Le groupe de rock chinois Varihnaz est plus susceptible de chanter sur les pesticides et le riz que sur l’amour et la perte. Ses membres, à la fois agriculteurs et musiciens, séduisent les jeunes Chinois qui rêvent d’un mode de vie plus simple et plus lent, loin des villes frénétiques. Son nom, Varihnaz, se traduit par “champs remplis de fleurs de riz parfumées” — une vue rare pour l’urbain chinois.
Beaucoup de ces jeunes ambitieux ont afflué vers les villes depuis la campagne à la recherche d’une vie meilleure. Mais selon le dernier recensement, 39 % de sa population détient encore des hukous ruraux, ou des enregistrements de logement légaux.

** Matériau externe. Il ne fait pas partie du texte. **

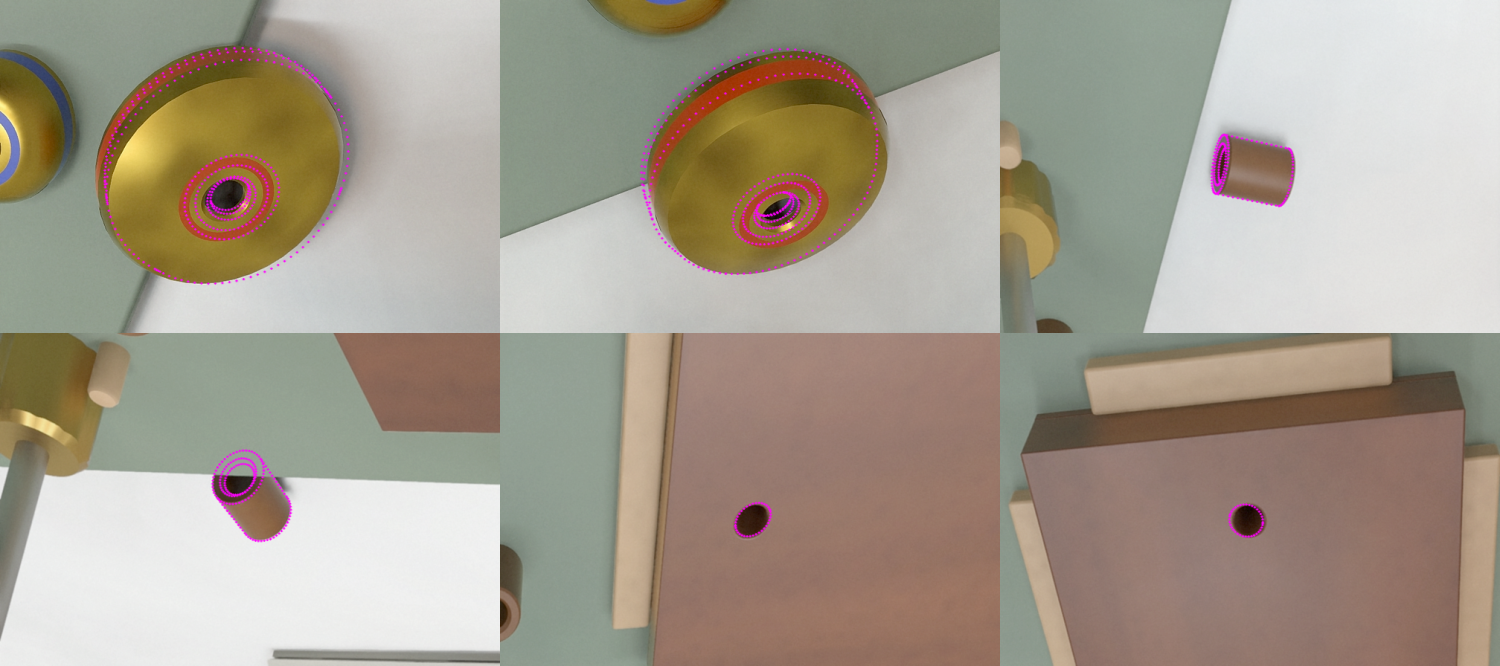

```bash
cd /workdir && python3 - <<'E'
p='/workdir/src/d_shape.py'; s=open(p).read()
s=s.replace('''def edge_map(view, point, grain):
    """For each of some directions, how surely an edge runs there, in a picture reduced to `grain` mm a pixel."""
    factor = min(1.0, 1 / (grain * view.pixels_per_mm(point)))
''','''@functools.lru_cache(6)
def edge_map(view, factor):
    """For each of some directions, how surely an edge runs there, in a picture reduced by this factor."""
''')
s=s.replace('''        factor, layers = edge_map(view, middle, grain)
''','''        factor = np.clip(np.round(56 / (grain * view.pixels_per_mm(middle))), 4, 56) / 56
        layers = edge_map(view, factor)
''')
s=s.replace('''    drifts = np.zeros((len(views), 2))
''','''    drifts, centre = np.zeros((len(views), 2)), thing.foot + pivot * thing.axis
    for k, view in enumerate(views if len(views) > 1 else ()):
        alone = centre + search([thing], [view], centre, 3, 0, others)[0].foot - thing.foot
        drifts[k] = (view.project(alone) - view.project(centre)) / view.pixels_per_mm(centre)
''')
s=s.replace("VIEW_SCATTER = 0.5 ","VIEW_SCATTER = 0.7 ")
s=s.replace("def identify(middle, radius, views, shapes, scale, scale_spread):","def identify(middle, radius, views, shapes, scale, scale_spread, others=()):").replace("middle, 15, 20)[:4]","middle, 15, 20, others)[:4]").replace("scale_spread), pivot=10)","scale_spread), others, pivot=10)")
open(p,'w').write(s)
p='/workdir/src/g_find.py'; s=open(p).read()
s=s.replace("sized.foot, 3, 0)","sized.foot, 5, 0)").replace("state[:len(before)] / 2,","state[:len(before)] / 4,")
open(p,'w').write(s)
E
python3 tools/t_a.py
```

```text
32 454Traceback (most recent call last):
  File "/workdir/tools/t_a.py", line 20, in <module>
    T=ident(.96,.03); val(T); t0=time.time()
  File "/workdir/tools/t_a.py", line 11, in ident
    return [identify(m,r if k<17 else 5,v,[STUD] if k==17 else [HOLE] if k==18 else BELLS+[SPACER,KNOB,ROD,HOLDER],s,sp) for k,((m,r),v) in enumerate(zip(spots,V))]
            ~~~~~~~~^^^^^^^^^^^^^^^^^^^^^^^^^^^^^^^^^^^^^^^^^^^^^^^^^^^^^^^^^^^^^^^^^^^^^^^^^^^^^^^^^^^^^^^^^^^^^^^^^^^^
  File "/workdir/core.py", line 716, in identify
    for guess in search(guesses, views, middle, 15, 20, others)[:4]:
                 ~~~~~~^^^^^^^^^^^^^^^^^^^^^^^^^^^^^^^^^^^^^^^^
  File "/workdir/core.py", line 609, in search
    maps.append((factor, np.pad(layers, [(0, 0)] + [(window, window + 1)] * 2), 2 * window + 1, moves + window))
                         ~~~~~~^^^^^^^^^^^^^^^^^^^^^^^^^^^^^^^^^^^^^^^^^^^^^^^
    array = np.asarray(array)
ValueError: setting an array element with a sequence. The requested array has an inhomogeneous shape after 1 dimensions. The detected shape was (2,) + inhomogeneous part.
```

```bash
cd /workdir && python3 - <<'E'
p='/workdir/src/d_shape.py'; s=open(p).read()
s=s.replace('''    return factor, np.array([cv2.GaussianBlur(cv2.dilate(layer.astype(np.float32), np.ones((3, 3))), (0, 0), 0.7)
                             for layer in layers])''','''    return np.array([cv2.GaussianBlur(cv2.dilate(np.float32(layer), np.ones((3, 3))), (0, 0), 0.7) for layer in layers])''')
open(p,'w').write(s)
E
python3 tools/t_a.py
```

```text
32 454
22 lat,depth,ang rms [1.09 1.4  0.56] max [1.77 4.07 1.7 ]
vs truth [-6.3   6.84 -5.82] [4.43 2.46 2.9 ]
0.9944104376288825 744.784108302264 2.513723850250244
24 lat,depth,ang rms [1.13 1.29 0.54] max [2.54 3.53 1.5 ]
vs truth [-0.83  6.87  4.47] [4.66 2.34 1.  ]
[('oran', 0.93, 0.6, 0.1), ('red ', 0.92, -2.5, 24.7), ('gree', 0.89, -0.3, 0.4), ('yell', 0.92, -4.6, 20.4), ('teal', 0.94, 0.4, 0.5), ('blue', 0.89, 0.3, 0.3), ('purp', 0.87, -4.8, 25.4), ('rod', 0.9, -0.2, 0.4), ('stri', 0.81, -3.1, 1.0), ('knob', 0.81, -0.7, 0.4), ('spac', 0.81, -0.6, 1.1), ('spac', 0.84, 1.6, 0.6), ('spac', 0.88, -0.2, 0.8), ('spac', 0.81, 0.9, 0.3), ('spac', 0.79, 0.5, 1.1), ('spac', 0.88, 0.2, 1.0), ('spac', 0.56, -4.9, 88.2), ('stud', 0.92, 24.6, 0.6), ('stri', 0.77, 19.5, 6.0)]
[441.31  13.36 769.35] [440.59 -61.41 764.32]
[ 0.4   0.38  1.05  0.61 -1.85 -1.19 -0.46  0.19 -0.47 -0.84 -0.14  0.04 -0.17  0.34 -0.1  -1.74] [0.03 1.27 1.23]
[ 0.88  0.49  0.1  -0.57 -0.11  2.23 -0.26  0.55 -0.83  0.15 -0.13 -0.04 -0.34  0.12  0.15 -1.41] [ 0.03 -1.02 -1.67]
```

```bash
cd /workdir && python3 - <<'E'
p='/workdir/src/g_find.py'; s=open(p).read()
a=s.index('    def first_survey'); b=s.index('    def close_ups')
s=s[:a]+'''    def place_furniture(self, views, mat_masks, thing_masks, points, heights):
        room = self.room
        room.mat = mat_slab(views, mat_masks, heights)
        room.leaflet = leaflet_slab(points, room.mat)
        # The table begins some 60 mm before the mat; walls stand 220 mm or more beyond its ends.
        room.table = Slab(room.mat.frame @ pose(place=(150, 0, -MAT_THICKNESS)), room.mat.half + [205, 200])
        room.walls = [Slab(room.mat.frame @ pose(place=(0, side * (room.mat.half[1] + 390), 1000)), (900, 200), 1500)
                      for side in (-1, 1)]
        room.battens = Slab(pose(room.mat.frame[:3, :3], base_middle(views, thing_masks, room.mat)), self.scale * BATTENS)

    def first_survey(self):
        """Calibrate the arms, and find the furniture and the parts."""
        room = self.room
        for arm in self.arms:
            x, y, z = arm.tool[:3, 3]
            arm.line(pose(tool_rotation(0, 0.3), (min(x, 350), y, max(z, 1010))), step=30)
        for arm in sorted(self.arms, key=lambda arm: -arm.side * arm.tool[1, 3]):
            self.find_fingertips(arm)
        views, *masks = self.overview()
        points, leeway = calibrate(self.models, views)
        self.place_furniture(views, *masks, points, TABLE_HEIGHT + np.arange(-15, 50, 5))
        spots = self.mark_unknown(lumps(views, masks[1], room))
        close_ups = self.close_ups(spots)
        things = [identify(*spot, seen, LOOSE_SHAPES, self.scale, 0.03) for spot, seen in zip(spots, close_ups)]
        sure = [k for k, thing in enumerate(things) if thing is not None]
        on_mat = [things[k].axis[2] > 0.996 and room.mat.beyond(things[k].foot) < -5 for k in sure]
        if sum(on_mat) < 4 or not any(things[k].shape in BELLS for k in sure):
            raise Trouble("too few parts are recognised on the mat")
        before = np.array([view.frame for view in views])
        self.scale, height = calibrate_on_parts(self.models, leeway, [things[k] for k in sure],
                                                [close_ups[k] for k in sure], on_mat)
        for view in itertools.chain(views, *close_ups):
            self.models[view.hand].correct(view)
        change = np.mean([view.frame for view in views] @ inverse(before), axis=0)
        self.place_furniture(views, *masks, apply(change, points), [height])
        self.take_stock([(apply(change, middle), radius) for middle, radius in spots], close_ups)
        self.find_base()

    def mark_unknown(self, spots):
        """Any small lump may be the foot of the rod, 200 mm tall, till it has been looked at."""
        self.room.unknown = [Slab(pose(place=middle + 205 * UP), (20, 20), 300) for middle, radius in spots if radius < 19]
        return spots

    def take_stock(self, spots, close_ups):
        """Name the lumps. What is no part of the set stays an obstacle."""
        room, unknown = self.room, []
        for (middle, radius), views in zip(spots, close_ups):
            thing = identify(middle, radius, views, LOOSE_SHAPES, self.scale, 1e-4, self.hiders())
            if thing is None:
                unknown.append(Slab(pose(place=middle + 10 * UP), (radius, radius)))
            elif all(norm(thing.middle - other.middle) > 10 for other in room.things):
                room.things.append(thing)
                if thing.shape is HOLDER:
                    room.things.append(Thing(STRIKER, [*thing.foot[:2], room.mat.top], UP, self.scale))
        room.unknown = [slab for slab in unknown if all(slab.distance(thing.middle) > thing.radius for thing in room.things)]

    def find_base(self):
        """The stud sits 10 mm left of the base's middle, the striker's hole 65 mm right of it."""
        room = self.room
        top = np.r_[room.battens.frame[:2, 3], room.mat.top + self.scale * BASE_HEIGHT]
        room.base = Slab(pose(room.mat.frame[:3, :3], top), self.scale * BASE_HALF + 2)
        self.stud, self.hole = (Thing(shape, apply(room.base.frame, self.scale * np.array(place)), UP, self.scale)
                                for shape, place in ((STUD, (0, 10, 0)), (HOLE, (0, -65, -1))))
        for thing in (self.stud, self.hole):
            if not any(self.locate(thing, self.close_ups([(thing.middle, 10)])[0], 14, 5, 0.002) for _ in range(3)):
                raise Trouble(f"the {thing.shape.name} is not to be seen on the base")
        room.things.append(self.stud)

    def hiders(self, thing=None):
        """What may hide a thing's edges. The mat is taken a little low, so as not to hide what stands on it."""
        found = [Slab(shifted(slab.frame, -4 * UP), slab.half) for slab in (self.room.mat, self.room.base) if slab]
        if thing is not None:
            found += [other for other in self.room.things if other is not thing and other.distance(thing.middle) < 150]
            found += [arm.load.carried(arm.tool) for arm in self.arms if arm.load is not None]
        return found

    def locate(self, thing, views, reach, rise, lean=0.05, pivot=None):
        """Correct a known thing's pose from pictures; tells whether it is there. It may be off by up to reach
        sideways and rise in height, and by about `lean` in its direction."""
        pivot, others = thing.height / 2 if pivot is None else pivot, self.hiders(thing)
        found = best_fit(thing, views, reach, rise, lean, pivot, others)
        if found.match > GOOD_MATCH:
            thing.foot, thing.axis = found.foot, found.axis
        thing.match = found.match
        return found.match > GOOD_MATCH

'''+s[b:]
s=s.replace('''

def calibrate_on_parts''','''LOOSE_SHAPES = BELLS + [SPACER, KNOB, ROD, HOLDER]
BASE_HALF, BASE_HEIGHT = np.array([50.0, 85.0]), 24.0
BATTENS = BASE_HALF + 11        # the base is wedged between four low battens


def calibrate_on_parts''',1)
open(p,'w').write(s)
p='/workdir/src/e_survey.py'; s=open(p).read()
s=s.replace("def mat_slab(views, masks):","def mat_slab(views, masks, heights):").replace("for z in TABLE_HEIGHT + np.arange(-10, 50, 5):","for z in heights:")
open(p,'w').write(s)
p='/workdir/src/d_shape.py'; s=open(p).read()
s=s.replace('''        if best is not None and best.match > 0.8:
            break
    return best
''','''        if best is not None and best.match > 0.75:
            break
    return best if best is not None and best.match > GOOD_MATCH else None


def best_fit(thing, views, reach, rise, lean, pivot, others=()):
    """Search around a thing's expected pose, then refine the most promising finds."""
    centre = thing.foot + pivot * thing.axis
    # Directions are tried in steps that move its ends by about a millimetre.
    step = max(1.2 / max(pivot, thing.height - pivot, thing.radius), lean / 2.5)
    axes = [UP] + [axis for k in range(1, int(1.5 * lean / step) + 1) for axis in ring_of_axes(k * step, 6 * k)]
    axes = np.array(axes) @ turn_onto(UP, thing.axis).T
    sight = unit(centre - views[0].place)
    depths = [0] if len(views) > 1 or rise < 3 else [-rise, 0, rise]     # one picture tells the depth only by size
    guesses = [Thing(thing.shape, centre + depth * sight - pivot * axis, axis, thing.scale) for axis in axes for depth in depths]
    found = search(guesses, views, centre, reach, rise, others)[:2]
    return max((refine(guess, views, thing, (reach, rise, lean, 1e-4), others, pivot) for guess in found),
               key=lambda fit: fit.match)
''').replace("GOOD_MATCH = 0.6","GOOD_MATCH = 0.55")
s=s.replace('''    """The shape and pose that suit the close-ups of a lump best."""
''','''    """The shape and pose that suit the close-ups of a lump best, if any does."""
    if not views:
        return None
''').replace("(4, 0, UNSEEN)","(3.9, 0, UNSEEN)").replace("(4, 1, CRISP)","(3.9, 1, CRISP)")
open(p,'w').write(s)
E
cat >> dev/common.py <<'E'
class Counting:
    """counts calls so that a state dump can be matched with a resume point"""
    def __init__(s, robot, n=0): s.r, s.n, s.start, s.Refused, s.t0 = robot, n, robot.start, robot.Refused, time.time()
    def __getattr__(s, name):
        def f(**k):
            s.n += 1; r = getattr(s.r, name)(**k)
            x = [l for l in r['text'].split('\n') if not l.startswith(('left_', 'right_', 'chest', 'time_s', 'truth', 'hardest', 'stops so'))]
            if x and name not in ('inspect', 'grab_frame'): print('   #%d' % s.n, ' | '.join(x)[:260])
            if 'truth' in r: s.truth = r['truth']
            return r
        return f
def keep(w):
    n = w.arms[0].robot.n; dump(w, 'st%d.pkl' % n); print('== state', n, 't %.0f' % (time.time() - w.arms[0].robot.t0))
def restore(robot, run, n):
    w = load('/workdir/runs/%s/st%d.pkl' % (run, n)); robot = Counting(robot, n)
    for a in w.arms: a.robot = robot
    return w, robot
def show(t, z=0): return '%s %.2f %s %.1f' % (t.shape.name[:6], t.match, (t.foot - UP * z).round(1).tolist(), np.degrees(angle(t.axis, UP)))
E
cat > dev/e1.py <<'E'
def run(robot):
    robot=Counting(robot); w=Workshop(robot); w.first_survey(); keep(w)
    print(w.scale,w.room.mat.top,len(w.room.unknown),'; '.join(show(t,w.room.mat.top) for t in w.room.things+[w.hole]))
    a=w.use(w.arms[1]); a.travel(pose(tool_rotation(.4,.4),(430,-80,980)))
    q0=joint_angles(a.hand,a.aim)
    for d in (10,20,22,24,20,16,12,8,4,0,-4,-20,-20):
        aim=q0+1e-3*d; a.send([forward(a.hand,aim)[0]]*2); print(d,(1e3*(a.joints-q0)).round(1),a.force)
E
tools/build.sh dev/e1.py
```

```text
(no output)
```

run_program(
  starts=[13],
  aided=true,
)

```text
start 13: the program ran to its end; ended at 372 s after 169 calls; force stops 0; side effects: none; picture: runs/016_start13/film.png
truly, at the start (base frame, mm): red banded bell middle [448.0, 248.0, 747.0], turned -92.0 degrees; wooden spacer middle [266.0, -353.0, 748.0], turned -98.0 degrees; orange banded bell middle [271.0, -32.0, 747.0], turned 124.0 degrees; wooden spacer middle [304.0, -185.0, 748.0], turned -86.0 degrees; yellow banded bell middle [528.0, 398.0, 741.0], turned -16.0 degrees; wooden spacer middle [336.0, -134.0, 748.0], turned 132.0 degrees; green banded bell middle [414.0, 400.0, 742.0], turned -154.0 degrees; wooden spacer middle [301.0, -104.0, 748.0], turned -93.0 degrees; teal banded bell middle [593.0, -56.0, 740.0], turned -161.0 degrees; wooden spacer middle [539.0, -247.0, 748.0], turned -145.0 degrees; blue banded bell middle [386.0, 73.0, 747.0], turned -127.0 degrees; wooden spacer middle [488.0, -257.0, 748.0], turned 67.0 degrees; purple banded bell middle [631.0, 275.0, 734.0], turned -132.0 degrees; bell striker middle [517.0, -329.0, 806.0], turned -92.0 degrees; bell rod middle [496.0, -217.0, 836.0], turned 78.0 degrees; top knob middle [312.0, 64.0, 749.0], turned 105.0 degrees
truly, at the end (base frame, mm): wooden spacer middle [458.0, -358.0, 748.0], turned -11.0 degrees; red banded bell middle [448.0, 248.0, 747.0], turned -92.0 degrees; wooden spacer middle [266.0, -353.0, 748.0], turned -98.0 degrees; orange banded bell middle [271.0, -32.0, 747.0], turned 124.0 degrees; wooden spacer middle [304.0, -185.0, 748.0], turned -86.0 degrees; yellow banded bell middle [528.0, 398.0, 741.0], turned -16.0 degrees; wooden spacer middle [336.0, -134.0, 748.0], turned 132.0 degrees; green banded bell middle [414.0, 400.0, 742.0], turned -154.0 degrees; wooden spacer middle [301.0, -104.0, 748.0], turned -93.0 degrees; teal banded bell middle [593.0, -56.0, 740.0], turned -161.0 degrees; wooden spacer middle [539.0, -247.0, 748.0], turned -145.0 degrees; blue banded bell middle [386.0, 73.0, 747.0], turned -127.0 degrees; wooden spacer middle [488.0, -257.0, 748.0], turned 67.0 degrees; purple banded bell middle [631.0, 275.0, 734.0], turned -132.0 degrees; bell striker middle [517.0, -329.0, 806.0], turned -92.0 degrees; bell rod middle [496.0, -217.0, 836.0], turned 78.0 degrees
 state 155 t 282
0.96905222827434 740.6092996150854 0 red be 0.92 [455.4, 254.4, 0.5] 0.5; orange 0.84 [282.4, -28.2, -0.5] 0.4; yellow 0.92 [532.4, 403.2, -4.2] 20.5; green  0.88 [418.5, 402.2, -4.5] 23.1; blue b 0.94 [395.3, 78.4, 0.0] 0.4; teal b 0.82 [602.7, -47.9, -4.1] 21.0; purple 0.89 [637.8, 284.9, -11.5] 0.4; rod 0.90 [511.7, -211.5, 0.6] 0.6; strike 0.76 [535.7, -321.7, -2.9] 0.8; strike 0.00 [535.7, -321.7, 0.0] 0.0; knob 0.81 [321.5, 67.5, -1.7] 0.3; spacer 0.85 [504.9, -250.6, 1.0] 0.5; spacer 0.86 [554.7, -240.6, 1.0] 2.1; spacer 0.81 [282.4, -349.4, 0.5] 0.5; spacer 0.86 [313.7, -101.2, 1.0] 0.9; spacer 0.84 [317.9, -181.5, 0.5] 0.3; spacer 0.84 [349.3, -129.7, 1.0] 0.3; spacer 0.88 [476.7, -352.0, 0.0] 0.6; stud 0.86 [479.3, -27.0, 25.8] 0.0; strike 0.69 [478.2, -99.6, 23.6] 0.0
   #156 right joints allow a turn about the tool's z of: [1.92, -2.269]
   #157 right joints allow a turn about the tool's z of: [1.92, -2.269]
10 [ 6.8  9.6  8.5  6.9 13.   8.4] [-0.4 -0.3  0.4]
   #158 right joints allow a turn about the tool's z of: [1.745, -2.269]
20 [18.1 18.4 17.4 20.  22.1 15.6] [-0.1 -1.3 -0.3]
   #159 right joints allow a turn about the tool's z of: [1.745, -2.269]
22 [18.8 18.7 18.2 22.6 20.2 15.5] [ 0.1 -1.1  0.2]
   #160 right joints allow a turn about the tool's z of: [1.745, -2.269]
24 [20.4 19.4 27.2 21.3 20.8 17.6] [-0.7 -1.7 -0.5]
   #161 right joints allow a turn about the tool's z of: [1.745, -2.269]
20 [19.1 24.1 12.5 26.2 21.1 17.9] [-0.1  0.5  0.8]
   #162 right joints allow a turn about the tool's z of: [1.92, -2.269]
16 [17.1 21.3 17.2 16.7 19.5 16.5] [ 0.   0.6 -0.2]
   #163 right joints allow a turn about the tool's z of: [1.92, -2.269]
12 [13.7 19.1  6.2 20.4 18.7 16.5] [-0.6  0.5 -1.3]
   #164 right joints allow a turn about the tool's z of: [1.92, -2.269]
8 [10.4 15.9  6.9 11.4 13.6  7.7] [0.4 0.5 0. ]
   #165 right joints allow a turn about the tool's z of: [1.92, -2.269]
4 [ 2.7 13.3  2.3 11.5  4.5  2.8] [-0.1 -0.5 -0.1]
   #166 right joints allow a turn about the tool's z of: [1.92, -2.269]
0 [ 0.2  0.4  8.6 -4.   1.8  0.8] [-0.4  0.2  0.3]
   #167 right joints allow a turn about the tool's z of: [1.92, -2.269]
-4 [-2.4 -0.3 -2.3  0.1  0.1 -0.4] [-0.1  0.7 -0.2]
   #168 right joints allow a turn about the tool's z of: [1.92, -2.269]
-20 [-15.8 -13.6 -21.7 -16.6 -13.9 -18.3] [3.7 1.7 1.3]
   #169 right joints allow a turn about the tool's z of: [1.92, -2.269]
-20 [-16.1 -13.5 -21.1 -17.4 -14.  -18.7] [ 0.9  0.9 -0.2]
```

Cela signifie que lorsque les habitants quittent leur domicile pour travailler dans les villes, la terre ne peut pas être vendue. Elle reste liée à eux pour toujours.
Tous ne pensent pas que cela soit sage. Les réformateurs soutiennent que les agriculteurs devraient être autorisés à vendre leurs parcelles avant de passer à autre chose. De grandes entreprises agricoles pourraient alors intervenir pour acheter la terre et construire d’immenses fermes industrielles à la manière de l’Iowa dans toute la campagne chinoise. Cela, disent-ils, améliorerait la productivité et le rendement agricoles de la Chine, qui est actuellement relativement faible : les paysans aux dents gâtées et au soleil brûlé sont profondément inefficaces comparés aux moissonneuses robotisées, aux cueilleurs de fruits et aux laitières qui travaillent en Occident.
Les réformateurs avertissent également que la Chine devient trop dépendante de l’Amérique. Et bien qu’elle soit encore autosuffisante en cultures céréalières, elle peine à satisfaire un appétit croissant pour la viande qu’elle importe actuellement en grandes quantités d’Amérique et du Brésil. Ainsi, pour se sevrer du bétail américain, ce qui pourrait devenir encore plus urgent avec l’avènement de Trump 2.0, la Chine devra déshériter sa paysannerie et adopter la ferme industrielle.
Bien que tenté par la vision de l’autosuffisance agricole, le président Xi Jinping est réticent à le faire. Sur le plan pratique, les élites politiques chinoises voient la campagne abondante comme un filet de sécurité sociale en période de difficultés économiques. La Chine n’a pas de système de protection sociale géré par l’État ; des gestes timides, comme le système de santé 医保, sont encore à leurs débuts. Ainsi, le fait que les pauvres sachent comment cultiver leur propre nourriture et aient la terre pour le faire est d’une importance capitale. Cela fournit également un filet de sécurité utile en cas d’urgence. Pendant les confinements liés au Covid, de nombreux travailleurs migrants qui maintiennent les villes chinoises en activité sont retournés dans leurs villes natales rurales, ont planté du chou et ont vécu de leur terre. Si cette terre avait été vendue, ils auraient pu mourir de faim à la place.
Les hauts responsables chinois craignent également que si les villageois ruraux pouvaient vendre leur terre, ils seraient ciblés par des intérêts corporatifs prédateurs en collusion avec des gouvernements locaux corrompus. C’est exactement ce qui s’est passé en Russie dans les années 90, lorsque les citoyens de l’ancienne URSS ont reçu des bons représentant leur part de l’économie collective au fur et à mesure qu’elle était privatisée. Beaucoup d’entre eux ont immédiatement vendu ces bons à des cowboys pour de l’argent liquide, et l’ont dépensé le même après-midi. De cette misère, les fortunes oligarchiques de Roman Abramovich et de ses complices ont fleuri.